[development] Early Drupal 6 review from Chris Messina

Larry Garfield larry at garfieldtech.com
Sat Nov 10 18:44:47 UTC 2007

On Saturday 10 November 2007, Dries Buytaert wrote:
> > > This review is quite complete, but it's a 'blogger' review, not a
> > > cms.. all the comments are "blog" oriented, and in somehow.. i's far
> >
> > Thanks for saying that. It is exactly how I felt about it, too.
> - A lot of people come to Drupal from a blogging background.
> - A lot of what Chris said is valid for non-blogging contexts.
> Drupal 6 is what will be used in 2008 and possibly part of 2009.  A
> *lot* of people will bump in exactly the issues that Chris
> highlighted.

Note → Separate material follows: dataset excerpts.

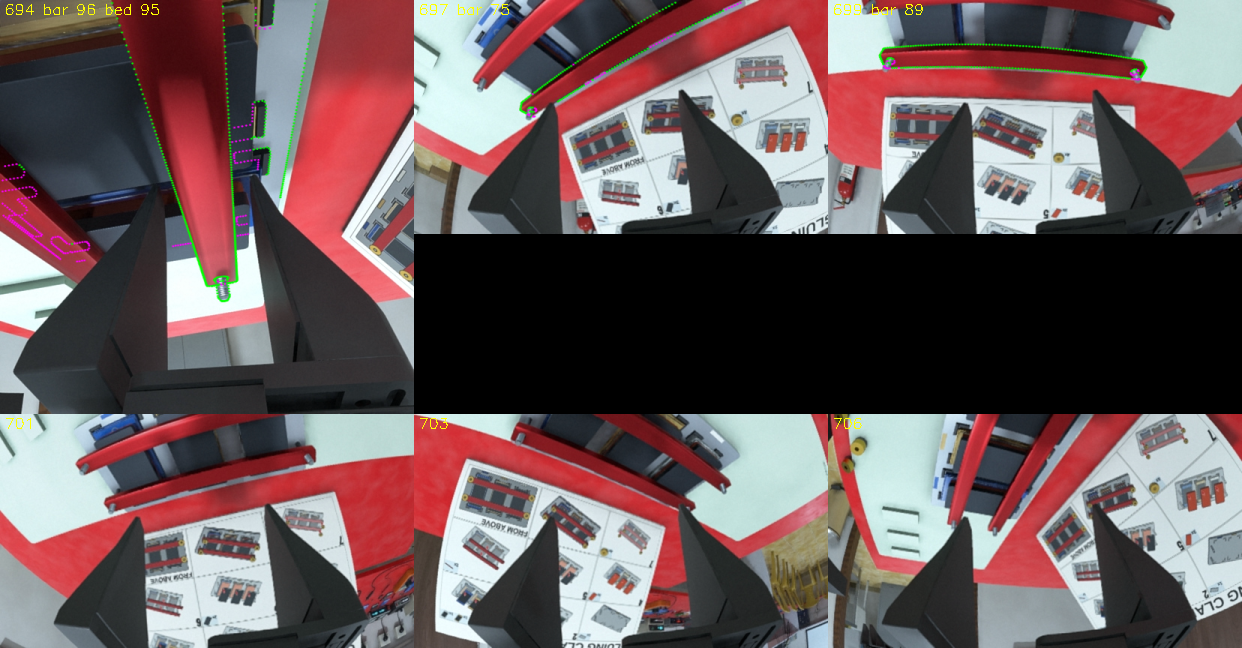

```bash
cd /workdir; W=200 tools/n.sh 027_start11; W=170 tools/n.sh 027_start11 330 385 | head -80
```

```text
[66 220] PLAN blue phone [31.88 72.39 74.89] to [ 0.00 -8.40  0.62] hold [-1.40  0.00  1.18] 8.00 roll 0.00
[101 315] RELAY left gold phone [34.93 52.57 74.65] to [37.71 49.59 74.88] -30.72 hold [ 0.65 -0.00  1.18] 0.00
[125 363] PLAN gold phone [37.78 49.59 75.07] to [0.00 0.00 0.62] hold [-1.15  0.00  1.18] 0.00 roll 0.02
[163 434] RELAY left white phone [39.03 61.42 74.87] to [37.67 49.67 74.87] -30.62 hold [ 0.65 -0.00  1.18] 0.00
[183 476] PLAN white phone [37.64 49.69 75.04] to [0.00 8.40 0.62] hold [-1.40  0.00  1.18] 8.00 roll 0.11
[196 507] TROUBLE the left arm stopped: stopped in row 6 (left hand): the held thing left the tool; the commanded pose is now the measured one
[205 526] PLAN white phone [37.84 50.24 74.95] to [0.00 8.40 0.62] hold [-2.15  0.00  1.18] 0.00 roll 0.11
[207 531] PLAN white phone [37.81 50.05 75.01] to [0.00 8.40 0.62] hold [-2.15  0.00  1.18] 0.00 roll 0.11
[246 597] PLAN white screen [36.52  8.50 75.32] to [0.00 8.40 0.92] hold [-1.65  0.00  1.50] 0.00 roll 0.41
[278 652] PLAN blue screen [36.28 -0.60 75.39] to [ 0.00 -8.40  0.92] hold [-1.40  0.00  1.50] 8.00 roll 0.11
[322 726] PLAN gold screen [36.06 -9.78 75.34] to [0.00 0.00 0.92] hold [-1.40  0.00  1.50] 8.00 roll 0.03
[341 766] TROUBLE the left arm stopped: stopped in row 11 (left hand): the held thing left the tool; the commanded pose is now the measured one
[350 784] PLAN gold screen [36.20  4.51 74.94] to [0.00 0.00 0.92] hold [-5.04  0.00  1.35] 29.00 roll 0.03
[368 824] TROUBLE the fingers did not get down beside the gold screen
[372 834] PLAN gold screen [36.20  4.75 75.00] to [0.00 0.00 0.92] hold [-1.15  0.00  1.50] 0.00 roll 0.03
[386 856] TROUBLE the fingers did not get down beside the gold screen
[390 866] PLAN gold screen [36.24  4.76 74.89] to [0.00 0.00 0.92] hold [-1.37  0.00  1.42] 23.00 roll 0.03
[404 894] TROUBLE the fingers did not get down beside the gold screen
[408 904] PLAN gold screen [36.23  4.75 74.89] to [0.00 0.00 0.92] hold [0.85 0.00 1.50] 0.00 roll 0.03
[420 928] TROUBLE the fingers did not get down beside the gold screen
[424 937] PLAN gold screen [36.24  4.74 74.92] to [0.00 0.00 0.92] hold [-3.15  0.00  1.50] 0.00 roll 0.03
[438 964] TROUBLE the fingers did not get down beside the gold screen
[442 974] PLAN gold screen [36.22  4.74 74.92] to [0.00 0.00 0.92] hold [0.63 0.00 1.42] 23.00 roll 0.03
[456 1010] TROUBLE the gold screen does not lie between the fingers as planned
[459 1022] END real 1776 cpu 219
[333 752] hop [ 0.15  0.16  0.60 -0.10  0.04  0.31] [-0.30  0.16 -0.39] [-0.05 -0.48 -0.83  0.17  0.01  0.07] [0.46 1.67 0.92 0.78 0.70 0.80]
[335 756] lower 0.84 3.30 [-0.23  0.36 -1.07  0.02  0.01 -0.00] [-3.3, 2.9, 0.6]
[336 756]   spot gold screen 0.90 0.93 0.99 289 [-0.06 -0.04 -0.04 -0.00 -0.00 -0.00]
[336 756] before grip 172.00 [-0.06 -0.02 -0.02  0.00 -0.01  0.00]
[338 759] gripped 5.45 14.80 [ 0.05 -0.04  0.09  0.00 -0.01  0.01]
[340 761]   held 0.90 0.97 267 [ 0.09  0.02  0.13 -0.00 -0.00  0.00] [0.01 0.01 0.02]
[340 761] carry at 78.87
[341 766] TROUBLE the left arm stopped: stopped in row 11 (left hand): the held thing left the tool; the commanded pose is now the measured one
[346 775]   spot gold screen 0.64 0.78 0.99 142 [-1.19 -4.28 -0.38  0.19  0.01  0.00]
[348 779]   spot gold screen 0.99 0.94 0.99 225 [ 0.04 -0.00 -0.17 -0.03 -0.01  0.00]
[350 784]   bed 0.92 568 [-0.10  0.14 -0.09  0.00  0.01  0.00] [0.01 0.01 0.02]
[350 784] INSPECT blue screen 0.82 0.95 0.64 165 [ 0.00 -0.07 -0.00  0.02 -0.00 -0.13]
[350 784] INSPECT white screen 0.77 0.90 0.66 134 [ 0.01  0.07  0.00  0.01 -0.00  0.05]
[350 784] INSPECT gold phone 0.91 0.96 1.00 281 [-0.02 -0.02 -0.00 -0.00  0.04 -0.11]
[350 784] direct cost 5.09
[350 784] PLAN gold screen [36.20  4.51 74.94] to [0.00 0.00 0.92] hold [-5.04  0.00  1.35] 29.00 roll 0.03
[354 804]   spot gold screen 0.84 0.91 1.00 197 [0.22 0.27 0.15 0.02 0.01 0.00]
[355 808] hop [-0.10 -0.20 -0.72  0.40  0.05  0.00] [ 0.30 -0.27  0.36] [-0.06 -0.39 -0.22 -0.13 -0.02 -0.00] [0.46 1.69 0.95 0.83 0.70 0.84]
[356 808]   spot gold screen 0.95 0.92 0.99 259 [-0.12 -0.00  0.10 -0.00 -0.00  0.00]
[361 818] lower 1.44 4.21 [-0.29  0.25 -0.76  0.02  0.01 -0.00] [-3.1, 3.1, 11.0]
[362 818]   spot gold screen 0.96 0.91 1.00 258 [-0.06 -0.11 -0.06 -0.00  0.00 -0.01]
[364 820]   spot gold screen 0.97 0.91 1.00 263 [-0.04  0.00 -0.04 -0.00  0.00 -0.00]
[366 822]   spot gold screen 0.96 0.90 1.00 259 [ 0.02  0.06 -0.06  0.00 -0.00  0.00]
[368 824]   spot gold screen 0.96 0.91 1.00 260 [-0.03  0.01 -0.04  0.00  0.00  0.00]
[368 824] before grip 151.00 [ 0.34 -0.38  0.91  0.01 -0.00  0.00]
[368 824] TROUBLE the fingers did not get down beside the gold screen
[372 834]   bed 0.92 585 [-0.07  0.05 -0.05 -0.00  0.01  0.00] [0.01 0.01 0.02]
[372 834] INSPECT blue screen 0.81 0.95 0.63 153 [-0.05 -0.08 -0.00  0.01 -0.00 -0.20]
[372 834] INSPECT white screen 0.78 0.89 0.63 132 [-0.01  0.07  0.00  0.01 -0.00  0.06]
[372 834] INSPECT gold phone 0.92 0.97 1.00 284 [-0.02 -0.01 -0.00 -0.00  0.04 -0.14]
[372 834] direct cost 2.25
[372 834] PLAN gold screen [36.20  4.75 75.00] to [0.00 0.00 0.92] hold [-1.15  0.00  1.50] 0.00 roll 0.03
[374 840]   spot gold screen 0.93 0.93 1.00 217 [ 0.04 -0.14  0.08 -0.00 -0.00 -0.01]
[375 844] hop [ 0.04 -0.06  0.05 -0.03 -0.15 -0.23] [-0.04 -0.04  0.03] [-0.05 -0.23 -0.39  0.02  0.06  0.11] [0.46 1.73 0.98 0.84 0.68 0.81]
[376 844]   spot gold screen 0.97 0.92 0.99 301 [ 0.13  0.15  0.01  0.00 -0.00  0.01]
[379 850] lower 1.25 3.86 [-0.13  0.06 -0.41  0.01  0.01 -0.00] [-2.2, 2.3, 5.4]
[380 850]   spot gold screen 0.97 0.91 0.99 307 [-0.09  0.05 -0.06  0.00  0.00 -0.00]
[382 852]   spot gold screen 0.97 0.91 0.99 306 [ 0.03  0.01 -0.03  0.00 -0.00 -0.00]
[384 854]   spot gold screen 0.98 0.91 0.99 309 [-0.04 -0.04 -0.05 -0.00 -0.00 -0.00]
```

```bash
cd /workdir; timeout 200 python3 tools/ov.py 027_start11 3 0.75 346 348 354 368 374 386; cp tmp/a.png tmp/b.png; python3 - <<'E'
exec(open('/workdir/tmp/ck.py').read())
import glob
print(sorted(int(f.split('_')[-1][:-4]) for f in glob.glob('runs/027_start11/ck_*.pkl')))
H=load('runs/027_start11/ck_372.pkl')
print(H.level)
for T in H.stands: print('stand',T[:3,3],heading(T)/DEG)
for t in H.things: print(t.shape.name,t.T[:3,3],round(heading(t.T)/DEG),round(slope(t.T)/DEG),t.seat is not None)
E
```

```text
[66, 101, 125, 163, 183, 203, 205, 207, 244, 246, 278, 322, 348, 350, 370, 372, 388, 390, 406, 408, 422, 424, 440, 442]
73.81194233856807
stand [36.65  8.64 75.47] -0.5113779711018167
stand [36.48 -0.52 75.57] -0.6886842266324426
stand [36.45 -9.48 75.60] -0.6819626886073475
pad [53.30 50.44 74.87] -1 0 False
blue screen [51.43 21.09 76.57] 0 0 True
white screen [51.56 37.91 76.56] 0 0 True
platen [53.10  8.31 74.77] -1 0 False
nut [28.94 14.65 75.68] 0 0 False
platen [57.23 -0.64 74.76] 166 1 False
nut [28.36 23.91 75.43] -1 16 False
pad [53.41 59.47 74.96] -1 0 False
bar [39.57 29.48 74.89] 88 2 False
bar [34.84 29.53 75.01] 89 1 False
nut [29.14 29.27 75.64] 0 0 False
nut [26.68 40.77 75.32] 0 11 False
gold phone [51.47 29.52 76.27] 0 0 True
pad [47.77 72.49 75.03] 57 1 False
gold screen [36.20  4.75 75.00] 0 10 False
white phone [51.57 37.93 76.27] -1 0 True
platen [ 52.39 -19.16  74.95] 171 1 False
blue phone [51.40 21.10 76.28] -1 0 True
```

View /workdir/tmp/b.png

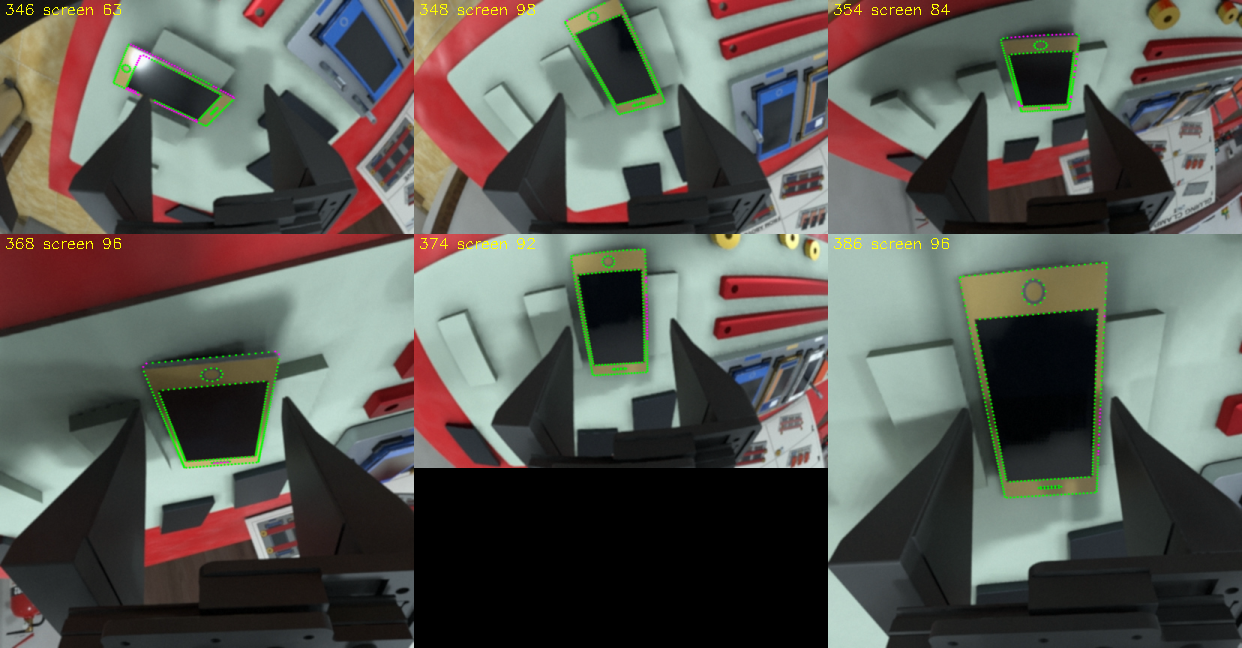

Let's not classify this feedback as irrelevant -- it's
> some of the most valuable usability feedback we've had in months.
> If people with a different background provide us feedback, we should
> also take that into account.

I'd say about a quarter of what he lists is fairly simple usability tweaks 
that should be easy to do.  (String changes, reorder fields, etc.)  Unless 
we're at string freeze, I don't see why we can't do those.

Some comments are only useful in the context of being a WordPress clone (eg, 
enable blogapi and throttle by default); those, honestly, core should ignore 
and leave to a blogging profile.

Some are already in progress.  (Any of the drag-and-drop ordering stuff.)

Some might be worth considering in 7, but it's too late in D6 for it (in-core 
calendar picker).  

Some have a very good reason for being what they are, but honestly the reason 
is too technical to explain in the UI.  (e.g., hyphens aren't allowed in 
internal names because internal names become function names in the code, and 
hyphens can't be function names.)

Overall I think between a third and a half of his comments can and should be 
addressed in D6, if we can focus on them.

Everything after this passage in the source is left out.